The two Governments in power in Great Britain in the period 1845 to 1851 did more in terms of relief efforts and aid programmes than any other Government of any other country affected in Europe, yet you do not hear accusations of genocide leveled in any of the German States, in Russia, the Netherlands, France, Denmark or Norway. Within the British Isles themselves there have been no accusations of genocide voiced by the Scots who suffered a famine no less severe and more prolonged than the Irish. Odd isn't it that those historians asked to study the period were asked to do so just prior to the 150 anniversary of Black '47 and they were all Americans (Couldn't possibly have anything to do with marketing could it?).
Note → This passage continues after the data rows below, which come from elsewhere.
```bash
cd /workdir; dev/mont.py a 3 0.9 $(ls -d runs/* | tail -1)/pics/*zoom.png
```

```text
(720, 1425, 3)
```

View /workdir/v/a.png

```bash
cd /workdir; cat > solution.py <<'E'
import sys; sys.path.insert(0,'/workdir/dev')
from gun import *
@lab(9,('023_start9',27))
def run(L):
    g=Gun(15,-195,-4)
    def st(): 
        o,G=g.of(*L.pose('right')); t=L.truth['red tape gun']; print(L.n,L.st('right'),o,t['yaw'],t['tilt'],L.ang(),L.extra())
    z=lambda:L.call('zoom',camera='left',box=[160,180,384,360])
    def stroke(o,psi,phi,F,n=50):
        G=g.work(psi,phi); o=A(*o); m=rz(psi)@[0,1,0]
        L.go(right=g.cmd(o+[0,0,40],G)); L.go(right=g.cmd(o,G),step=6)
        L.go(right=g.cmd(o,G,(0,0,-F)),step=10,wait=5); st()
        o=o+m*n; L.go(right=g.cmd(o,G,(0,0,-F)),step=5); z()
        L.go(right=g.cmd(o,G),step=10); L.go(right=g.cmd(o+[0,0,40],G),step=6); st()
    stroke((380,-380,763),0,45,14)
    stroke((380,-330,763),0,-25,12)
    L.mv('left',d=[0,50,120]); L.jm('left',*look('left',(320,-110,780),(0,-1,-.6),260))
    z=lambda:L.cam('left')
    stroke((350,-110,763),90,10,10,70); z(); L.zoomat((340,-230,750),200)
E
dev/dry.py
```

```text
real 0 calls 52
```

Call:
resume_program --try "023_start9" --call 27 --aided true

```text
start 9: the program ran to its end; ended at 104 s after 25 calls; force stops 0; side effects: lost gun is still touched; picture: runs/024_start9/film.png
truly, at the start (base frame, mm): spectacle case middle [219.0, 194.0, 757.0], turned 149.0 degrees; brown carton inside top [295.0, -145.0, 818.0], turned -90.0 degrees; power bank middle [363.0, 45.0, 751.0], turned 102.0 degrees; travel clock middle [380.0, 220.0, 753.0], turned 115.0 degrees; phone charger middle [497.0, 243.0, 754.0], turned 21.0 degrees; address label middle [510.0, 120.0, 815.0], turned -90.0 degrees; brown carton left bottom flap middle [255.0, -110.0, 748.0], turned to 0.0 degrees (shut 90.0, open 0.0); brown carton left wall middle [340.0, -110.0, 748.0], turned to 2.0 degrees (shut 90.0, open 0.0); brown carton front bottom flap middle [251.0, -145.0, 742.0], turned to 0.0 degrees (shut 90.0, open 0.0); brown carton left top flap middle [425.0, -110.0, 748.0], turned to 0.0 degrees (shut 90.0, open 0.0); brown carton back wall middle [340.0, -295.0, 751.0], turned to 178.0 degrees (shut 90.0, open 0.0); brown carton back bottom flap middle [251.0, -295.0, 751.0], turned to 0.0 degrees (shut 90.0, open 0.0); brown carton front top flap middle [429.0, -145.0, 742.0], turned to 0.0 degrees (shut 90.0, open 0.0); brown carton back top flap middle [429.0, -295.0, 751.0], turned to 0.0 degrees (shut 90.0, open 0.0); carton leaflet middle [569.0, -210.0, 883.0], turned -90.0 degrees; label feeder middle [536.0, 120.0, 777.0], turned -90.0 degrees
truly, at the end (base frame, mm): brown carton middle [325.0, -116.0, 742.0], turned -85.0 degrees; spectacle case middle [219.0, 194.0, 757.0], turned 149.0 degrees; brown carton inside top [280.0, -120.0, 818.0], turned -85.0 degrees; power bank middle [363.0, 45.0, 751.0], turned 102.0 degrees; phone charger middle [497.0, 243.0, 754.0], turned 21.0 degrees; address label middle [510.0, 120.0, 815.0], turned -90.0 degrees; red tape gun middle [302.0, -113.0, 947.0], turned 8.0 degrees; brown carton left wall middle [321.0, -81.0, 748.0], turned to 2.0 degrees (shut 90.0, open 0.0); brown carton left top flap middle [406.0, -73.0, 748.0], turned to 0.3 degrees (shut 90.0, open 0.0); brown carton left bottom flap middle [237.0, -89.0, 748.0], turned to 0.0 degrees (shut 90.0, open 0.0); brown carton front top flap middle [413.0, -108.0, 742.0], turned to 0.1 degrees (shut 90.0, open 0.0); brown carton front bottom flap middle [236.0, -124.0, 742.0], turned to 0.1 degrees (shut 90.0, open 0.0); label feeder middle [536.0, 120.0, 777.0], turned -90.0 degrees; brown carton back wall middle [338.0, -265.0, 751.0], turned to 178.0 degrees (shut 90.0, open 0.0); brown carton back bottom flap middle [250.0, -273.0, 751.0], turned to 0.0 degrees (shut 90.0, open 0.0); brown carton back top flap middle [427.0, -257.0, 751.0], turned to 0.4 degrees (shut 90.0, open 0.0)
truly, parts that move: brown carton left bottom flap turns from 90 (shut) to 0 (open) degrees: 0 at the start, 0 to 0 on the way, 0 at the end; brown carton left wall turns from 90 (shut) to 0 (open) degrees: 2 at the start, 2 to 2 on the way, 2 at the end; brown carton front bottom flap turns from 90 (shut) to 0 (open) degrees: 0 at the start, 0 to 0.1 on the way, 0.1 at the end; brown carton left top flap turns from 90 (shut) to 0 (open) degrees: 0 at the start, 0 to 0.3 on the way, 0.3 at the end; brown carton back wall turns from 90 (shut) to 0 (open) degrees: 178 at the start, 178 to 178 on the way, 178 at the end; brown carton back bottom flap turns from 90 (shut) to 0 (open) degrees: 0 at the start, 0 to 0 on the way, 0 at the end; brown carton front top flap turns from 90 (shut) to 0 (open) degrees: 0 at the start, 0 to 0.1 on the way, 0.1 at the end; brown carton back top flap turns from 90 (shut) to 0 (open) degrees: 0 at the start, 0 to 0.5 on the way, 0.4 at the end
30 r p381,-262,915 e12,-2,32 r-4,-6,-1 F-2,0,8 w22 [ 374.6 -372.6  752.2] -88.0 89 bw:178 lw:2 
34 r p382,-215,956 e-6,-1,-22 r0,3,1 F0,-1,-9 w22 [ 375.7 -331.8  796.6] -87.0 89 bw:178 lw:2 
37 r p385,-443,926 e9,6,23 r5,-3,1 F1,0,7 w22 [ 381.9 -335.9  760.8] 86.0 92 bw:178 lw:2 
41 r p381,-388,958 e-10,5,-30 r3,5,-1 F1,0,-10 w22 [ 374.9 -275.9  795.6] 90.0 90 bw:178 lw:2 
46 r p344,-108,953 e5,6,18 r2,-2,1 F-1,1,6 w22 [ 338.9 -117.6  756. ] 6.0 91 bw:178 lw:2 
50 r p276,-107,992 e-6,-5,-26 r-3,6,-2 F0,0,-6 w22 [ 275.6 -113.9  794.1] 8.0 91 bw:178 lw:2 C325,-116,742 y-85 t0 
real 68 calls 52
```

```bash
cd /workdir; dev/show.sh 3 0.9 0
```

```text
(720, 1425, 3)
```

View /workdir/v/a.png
In 1984 famine struck in Ethiopia it affected 8 million people, forcibly displaced millions and killed ~1 million (Any parallels in terms of scale?). In 1845 not a single Government in the world could have coped with what happened in Ireland. In 1985 not even a well co-ordinated effort by a combination of the richest countries in the world aided by every modern means of communication, transport, distribution, and with unlimited medical and financial resources managed to cope with what was unfolding in Ethiopia - was that a case of genocide on their part? The austerity measures recently forced upon the Irish Government by the IMF and the EU Commissioners that caused widespread unemployment particularly among the youth of Ireland prompting them to move abroad in an effort to find work - was that "ethnic cleansing" was that "genocide"?

Anyone studying the period and the subject objectively will view all the data and not just the bits that suit any preconceived ideas. They will not witter on about workhouse closures and ignore the fact that there were 30% more workhouses in Ireland in 1851 than there were in 1845. They will not parrot complete and utter crap about food exports and ignore the food imports that kept over 3 million Irish men, women and children alive in the worst year of the famine. They will not blithely dismiss as irrelevant and unimportant the complexities of the situation as it constantly evolved or difficulties that had to be overcome in terms of communications, planning and logistics.